Canadian journalist Donna Laframboise has been watching the climate world since 2009. What she sees isn't pretty.
Climate activists are behaving like tyrants. If my four-year-old acted this way, I’d be worried.
In a recent article titled Divesting from Free Speech: How environmentalists shut down debate on campus, Rachelle Peterson highlights one of the green movement’s most troubling defects: it displays no commitment whatsoever to free speech and genuine debate.
Climate activists aren’t bad people. They therefore don’t want to admit they’re trampling all over other folks’ right to be heard. As a defense mechanism, they’ve constructed a series of flimsy arguments intended to obscure the fact that they’re behaving like tyrants. Today’s featured argument is known as The Debate is Over.
As Peterson writes:
If, in your own mind, you have won the substantive argument, but your opponent continues to persuade the audience to his side, what can you do? Declare the debate to be over?
Even children understand that, unless all sides express agreement with a proposition, a debate cannot be considered over. Your own depth of conviction is irrelevant.

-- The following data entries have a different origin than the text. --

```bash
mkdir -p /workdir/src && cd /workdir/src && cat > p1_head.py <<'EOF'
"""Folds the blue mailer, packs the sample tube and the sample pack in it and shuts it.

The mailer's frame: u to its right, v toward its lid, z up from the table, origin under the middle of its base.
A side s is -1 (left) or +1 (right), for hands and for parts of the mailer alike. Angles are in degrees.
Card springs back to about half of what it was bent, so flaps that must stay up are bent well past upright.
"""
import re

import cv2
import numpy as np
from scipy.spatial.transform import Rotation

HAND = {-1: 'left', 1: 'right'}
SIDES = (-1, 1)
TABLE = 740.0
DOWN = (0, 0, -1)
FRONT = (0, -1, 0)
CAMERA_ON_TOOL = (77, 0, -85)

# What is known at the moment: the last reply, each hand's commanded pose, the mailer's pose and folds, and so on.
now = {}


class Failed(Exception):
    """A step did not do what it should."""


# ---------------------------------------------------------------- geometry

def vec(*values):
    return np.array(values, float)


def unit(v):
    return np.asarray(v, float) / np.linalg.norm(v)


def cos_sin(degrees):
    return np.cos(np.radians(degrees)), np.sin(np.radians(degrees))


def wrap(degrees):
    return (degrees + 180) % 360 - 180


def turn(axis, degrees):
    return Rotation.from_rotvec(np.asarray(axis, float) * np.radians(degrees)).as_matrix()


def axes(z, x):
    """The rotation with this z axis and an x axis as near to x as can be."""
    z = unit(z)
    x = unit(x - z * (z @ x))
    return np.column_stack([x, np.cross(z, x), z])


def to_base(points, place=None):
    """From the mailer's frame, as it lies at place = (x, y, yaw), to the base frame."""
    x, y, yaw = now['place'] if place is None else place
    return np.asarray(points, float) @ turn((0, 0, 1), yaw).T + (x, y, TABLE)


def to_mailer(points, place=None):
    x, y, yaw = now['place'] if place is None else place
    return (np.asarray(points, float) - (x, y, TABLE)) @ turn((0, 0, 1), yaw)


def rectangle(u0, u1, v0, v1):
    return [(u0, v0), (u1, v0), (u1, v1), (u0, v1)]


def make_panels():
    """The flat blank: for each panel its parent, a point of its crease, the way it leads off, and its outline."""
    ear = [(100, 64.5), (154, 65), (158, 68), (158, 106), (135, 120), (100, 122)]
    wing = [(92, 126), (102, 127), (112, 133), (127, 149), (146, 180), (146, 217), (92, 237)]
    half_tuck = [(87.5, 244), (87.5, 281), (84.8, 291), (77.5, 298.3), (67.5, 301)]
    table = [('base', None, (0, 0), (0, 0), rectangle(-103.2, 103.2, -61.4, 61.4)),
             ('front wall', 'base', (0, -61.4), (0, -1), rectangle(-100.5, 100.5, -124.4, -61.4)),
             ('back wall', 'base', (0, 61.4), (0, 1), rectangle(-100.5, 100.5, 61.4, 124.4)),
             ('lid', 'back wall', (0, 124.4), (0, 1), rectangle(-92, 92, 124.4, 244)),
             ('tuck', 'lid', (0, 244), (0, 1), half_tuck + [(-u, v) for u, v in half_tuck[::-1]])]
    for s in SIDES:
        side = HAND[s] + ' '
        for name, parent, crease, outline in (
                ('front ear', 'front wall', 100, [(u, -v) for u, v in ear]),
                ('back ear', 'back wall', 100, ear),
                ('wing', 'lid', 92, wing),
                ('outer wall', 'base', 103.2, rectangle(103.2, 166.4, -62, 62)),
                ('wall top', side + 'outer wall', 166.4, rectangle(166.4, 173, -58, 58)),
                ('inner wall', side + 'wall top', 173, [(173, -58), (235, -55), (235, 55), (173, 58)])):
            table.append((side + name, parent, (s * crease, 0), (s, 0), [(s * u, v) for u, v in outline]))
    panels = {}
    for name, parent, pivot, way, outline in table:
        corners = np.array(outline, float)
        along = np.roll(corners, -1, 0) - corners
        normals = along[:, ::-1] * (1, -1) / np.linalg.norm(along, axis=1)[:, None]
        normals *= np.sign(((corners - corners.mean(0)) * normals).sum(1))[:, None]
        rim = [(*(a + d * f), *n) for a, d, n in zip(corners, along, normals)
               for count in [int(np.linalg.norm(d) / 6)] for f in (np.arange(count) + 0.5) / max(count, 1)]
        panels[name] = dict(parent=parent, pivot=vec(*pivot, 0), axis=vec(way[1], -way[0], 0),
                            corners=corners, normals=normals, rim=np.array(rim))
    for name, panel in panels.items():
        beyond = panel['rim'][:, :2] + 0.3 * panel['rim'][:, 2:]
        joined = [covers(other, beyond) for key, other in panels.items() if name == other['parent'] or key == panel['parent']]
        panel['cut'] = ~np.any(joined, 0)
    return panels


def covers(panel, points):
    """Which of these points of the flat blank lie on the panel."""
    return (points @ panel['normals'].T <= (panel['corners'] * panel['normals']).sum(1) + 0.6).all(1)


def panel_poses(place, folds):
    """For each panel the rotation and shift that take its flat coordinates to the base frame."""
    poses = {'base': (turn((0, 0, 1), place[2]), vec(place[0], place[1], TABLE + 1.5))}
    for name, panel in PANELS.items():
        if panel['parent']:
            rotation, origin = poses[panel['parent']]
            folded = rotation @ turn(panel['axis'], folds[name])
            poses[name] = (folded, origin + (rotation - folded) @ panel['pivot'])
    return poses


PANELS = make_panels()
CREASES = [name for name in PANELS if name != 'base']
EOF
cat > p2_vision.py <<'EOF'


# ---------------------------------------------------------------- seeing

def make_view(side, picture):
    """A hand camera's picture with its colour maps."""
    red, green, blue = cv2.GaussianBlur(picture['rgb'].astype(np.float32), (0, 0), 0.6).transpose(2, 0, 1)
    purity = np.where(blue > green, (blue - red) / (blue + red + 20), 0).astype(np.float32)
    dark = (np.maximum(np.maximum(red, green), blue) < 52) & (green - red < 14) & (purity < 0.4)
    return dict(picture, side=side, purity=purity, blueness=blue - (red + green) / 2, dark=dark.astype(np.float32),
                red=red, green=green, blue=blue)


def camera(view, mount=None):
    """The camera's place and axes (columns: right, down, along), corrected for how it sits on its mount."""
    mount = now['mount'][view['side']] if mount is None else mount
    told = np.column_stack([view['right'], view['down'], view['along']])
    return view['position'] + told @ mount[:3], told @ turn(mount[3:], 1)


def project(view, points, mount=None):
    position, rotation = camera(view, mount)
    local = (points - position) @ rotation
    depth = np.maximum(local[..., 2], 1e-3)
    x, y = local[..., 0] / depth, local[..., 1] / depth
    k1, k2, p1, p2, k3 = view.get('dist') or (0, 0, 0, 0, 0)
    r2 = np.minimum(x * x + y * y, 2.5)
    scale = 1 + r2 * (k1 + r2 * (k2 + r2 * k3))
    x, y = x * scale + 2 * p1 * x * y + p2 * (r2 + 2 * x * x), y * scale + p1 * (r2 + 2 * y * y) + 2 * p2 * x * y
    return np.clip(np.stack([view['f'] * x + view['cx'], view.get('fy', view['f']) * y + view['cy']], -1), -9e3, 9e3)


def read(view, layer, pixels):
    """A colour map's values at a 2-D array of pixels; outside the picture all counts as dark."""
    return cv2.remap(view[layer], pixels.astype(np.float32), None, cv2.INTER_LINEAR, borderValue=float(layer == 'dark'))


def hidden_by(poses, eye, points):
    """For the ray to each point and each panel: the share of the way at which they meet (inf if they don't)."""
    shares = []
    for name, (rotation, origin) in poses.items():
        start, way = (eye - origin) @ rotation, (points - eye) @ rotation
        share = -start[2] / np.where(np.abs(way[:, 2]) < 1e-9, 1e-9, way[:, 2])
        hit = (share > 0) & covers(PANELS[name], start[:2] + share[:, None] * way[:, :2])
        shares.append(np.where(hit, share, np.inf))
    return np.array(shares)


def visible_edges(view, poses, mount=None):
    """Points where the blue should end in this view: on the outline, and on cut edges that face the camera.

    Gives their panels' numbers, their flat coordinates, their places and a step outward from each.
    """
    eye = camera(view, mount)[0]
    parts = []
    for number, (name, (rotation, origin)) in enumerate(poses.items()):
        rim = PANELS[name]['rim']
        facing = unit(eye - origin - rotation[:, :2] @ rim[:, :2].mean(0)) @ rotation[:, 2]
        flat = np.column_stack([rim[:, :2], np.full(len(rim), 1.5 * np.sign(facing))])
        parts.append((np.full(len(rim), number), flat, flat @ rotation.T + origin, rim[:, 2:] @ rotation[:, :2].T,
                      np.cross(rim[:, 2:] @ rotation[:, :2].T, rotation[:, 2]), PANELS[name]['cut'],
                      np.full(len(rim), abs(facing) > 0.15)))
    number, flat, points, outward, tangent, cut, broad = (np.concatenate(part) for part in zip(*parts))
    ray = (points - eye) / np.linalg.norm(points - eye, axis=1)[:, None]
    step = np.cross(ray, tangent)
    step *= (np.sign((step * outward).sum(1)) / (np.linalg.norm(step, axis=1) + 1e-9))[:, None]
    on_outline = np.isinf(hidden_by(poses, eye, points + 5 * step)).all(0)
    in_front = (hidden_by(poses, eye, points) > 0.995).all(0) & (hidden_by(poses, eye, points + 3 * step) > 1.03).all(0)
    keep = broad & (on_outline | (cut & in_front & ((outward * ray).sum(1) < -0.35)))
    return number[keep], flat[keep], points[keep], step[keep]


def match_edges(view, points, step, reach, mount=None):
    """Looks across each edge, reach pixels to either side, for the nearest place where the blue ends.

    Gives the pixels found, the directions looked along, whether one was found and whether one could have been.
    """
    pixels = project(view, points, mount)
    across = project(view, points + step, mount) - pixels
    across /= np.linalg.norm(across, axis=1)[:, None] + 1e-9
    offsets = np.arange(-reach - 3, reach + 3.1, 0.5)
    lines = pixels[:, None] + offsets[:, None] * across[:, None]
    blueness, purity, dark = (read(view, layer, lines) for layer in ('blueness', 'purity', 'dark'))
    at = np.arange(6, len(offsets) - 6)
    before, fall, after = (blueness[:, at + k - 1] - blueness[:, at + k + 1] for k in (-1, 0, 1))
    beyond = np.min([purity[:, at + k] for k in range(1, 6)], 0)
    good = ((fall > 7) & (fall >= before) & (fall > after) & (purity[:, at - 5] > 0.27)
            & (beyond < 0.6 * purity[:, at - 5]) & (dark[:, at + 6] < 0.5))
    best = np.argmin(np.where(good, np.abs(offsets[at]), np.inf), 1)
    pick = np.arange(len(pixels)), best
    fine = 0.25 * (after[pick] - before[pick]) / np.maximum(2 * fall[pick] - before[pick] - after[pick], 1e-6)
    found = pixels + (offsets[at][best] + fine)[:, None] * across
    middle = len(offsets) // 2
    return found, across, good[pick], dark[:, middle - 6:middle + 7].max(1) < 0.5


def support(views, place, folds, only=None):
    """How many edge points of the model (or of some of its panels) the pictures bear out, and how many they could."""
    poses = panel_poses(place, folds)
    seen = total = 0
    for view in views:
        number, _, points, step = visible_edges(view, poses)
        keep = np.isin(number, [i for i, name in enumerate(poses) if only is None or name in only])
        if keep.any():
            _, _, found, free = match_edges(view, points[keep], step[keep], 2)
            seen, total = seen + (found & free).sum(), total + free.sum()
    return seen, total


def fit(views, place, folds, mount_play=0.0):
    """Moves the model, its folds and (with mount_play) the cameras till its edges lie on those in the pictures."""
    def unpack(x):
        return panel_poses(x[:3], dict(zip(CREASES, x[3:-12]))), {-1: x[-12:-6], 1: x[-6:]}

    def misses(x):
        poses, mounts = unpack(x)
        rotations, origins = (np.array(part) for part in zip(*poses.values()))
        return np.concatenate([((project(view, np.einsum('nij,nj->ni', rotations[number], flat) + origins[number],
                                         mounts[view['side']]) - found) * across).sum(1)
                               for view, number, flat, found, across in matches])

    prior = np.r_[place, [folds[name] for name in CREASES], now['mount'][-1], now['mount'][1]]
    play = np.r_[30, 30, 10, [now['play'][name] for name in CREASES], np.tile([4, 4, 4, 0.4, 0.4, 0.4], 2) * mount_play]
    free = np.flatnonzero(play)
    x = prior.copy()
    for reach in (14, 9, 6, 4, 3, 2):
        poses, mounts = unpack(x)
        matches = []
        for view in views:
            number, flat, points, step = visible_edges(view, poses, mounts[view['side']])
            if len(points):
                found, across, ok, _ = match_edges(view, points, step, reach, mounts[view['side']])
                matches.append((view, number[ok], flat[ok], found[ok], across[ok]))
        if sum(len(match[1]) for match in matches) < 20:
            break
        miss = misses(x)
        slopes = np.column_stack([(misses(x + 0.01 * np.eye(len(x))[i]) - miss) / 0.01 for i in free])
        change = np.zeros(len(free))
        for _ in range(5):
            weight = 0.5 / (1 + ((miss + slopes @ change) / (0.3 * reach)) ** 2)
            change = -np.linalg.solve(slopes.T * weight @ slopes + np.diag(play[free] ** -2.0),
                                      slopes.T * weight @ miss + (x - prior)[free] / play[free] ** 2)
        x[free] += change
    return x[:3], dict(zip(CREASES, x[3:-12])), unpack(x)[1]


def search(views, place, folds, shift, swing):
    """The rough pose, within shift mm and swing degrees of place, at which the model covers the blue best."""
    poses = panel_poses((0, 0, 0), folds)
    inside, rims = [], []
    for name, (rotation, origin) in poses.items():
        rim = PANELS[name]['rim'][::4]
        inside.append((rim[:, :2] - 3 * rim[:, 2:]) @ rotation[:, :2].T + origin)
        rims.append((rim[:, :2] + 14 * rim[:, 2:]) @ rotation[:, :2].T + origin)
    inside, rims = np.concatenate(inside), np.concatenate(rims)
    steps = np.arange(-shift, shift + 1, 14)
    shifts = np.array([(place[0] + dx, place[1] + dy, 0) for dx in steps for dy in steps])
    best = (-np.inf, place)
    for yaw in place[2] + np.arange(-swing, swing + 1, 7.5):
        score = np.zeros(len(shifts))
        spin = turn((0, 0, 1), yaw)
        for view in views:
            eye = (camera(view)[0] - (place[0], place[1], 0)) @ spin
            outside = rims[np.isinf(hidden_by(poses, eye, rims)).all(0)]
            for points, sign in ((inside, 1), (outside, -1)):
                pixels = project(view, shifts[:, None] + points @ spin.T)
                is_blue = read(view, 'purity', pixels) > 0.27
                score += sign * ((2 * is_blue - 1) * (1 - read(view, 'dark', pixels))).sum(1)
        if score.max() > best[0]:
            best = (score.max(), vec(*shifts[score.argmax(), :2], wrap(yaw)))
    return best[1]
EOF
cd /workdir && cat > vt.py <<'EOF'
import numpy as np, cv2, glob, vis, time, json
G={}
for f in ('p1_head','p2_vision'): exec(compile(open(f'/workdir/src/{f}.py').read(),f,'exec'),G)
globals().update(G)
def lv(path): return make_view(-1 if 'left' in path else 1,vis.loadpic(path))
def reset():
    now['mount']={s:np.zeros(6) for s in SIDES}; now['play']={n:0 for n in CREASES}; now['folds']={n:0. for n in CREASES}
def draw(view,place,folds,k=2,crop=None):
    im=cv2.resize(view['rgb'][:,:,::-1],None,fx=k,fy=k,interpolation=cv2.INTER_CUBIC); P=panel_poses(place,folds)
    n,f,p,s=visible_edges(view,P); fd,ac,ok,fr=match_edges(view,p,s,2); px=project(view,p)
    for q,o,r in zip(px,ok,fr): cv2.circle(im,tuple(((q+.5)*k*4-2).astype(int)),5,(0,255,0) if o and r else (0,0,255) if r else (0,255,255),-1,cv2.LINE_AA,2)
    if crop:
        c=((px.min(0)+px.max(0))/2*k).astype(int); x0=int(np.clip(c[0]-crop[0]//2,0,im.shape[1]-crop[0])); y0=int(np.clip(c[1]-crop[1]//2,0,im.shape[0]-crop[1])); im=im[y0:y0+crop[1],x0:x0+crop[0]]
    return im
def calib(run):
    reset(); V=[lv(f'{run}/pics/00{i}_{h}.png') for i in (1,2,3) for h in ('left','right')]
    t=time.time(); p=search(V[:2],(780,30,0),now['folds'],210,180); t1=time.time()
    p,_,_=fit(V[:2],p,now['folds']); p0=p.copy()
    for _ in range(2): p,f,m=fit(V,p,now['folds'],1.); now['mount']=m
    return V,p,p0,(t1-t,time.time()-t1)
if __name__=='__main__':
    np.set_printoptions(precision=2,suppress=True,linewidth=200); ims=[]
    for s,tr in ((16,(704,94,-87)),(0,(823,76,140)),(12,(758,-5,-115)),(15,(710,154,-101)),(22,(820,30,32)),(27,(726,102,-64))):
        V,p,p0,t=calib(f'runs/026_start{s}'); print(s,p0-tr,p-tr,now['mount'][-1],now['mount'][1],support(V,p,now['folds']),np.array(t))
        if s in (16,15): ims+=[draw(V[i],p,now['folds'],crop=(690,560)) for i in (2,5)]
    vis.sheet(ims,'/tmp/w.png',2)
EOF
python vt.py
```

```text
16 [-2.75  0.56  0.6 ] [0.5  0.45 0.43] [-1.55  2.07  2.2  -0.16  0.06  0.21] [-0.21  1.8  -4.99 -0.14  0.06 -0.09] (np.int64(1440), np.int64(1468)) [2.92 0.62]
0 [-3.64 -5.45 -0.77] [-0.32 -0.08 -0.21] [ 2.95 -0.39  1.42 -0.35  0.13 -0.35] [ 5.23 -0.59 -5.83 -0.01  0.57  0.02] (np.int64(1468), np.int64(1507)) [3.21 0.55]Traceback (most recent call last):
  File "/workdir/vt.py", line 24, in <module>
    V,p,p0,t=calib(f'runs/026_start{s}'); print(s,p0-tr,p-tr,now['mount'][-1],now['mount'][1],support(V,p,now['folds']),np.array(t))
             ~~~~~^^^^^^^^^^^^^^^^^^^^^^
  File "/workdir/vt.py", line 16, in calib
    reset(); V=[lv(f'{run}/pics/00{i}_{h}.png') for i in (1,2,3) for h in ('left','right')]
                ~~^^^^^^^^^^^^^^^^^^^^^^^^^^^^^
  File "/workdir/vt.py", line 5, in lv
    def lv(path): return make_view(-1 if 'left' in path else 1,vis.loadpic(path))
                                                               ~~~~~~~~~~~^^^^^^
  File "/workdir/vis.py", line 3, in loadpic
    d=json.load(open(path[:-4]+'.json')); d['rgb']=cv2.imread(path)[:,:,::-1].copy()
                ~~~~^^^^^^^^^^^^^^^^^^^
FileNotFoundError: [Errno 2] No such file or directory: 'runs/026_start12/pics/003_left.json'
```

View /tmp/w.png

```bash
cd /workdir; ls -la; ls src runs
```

Shall we watch the Bambi video or the Frozen video? If two kids want the first and a third kid wants the second, any pro-Bambi child who walks around declaring the debate over is being dishonest and disrespectful. They are, in fact, being a bully – the sort of person who steamrollers over others, who imposes their will through force.
Climate activists are so convinced of the righteousness of their cause they find it difficult to imagine that anyone might sincerely disagree with their analysis. This is a monumental failure of imagination, for which our educational systems and the mainstream media bear great responsibility. In fact, as Peterson observes, the demand that colleges stop investing in fossil fuel companies often encounters opposition that is “robust, thoughtful and well-armed with cogent arguments and compelling evidence.”
Many climate activists appear to rely primarily on emotional certainty. Their refusal to engage with other viewpoints, to even begin to “know thine enemy” (to understand the logical strengths and weaknesses of alternative lines of thought) reduces them to children in a conversation that warrants mature participation.
If my four-year-old stomped around the living room demanding to watch Bambi while simultaneously proclaiming her sister’s wish to watch Frozen unworthy of notice I’d be wondering what I was doing wrong as a parent. Tolerating that kind of behaviour wouldn’t be healthy – for her, for our family, or for our community.
A debate is not over simply because someone unilaterally declares that it is. For heaven’s sake, where are the grownups in the green movement?